Otacílio nunca se esquece do cipó sobre o córrego. Naquele tempo tinha isso nos arredores de São Paulo. Era a brincadeira predileta da meninada. Fazia uns 50 anos que o cipó estava lá, pendurado na mesma árvore, onde todos os dias, pelo menos uns 20 moleques se lançavam de uma margem a outra. Sabor de infância, a sensação de liberdade que o efêmero voo proporciona, um bung jump caboclo.
Ele nunca quis ir, tem medo, medo de altura, do vazio. Insistem tanto que ele um dia topa, e se agarra ao cipó para a travessia, que se promete prazerosa. E não é que o cipó cisma de arrebentar justo com ele, bem no meio da travessia? Estatela-se no fundo do riacho, sorte que caiu de bunda. Não machucou nada, mas rasgou as calças e se lambuzou no barro fedido. Definitivamente, não foi o peso dele; ele nem era o mais gordo da turma, só o mais azarado. Nem precisa dizer que levou a maior surra da mãe ao chegar em casa. Coitado.
Não foi essa a primeira e nem a única vez em que apanhou. Com a tal da nuvenzinha sobre sua cabeça, muitas outras coças vieram, no colégio, na faculdade, na vida, enfim. Na sentimental, quase sempre chegava atrasado, ao apaixonar-se pela menina certa, na hora errada – ela já tinha namorado. Superou aqui, ali, esses pequenos dissabores, conquistou outras mulheres. Não eram como as dos seus sonhos, mas de um jeito ou de outro o fizeram feliz.

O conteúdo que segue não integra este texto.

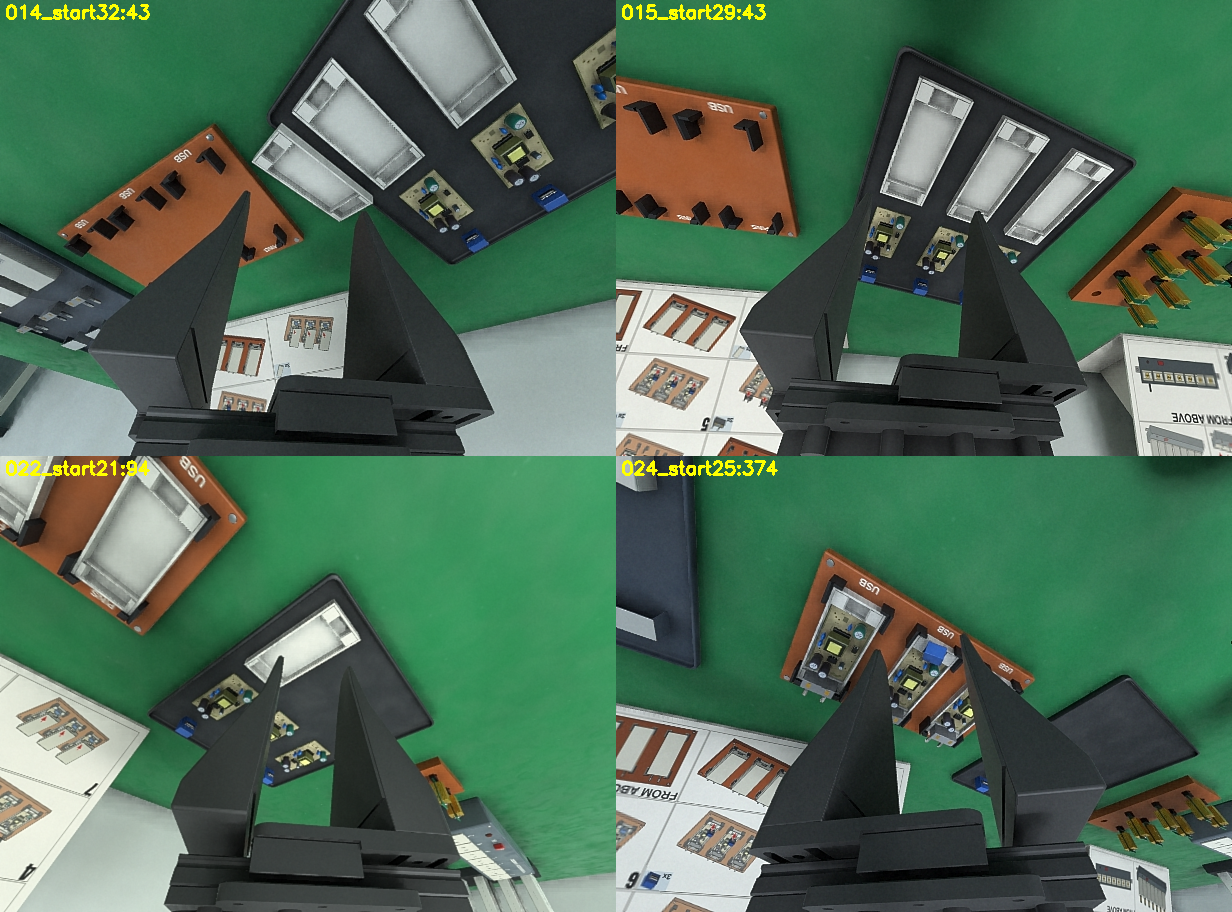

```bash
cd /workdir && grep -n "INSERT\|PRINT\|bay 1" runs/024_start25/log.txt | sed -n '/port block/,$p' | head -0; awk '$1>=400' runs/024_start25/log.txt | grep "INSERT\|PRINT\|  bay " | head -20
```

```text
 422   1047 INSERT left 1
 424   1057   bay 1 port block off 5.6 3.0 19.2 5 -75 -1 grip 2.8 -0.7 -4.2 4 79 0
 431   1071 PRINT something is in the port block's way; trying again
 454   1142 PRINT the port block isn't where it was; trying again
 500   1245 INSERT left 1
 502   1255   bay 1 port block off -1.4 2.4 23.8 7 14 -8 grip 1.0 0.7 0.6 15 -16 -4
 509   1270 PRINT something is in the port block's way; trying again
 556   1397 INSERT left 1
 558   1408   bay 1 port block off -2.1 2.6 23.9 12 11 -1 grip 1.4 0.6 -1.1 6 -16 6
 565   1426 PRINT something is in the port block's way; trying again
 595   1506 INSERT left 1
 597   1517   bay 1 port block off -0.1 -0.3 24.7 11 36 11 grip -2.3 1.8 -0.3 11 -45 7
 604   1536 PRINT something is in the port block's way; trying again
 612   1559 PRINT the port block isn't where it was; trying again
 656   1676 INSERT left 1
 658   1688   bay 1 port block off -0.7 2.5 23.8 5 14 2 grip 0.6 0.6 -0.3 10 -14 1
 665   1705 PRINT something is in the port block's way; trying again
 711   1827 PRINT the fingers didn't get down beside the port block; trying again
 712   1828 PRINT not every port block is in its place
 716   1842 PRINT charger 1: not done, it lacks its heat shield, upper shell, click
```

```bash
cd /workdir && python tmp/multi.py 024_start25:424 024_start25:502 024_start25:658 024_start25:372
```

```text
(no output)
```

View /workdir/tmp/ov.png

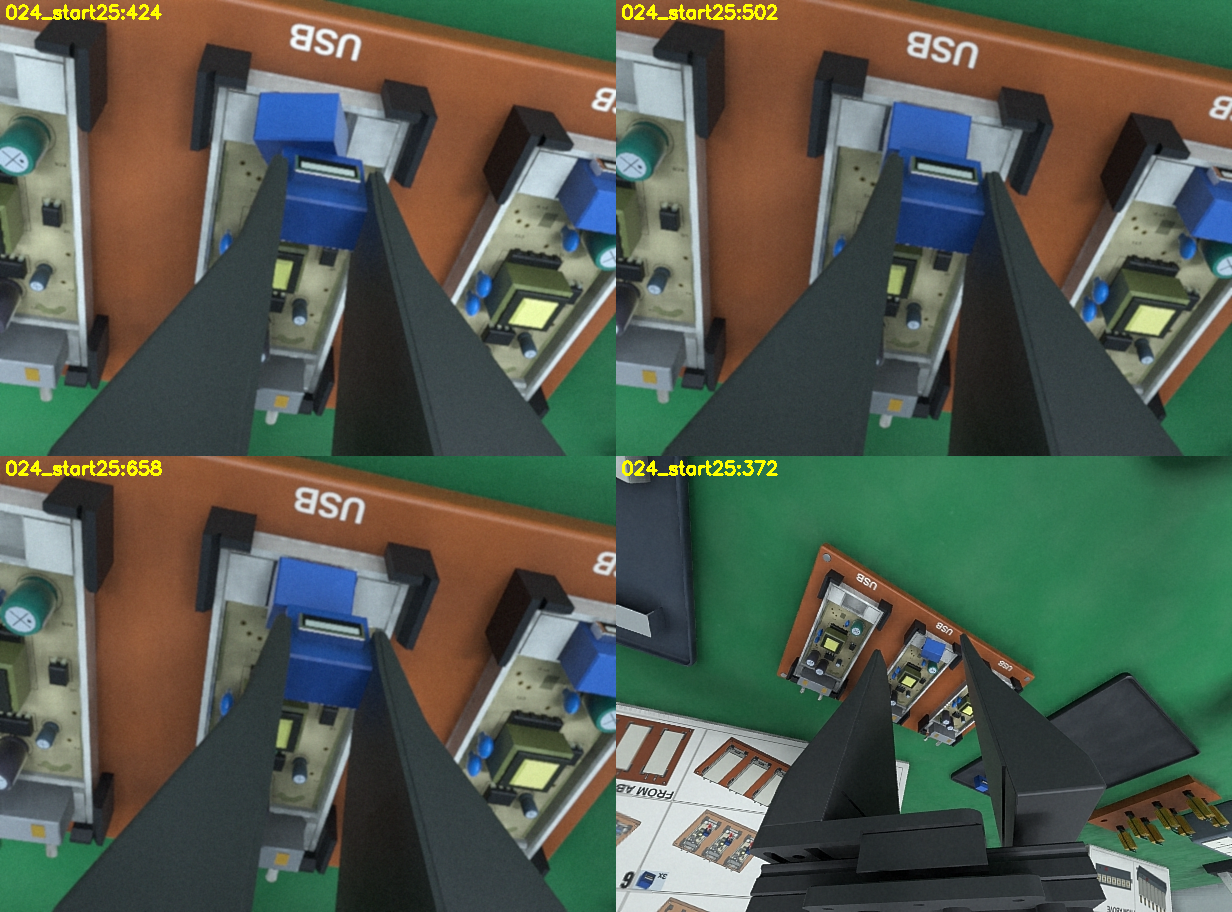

Nos bancos da faculdade, sonhava com o diploma. Era até um aluno aplicado, mas se dependesse da sorte, nem exames faria. Conseguia perder o último ônibus para a escola. Mais de uma vez, teve que ir a pé, coisa pouca, dez, 15 quilômetros. Graduado e empregado, com as economias da primeira promoção, compra sua primeira passagem internacional. Sempre teve vontade de conhecer os Andes e, principalmente, seus vulcões. Pois não é que às vésperas da viagem, o Calbuco entra em erupção e todos os voos para a região foram cancelados.
“Ainda bem, já pensou se eu embarco e o avião cai. Do jeito que sou azarado iam colocar a culpa em mim”, raciocina. “Comigo tudo é possível de acontecer. A que devo creditar esse cancelamento ao azar ou à sorte”, brinca. Se pensarmos bem, ele tem lá suas razões. São tênues os limites entre a sorte e o azar. “Posso ter tido o azar de não ter nascido de olhos azuis, na Escandinávia; em compensação, tenho a baita sorte de estar vivo até hoje, trinta e tantos anos, mesmo tendo vindo dos confins de São Paulo”, conclui.
Há uma certa coerência no raciocínio. Muitos de seus amigos de infância morreram ou sobrevivem por aí nos cadeiões da vida. “Na soma dos resultados, como dizia Belchior ‘presentemente, posso me considerar um sujeito de sorte’. Aliás, Otacílio Santana você é mesmo um camarada sortudo”, comemora embaixo do chuveiro. Ensaboa-se todo e, quando vai enxaguar-se, a água acaba. Com os olhos cheios de xampu, ele tateia em busca da toalha. Nada. Aos poucos abre os olhos e a vê pendurada no varal, lá no fundo do quintal, como se estivesse acenando pra ele…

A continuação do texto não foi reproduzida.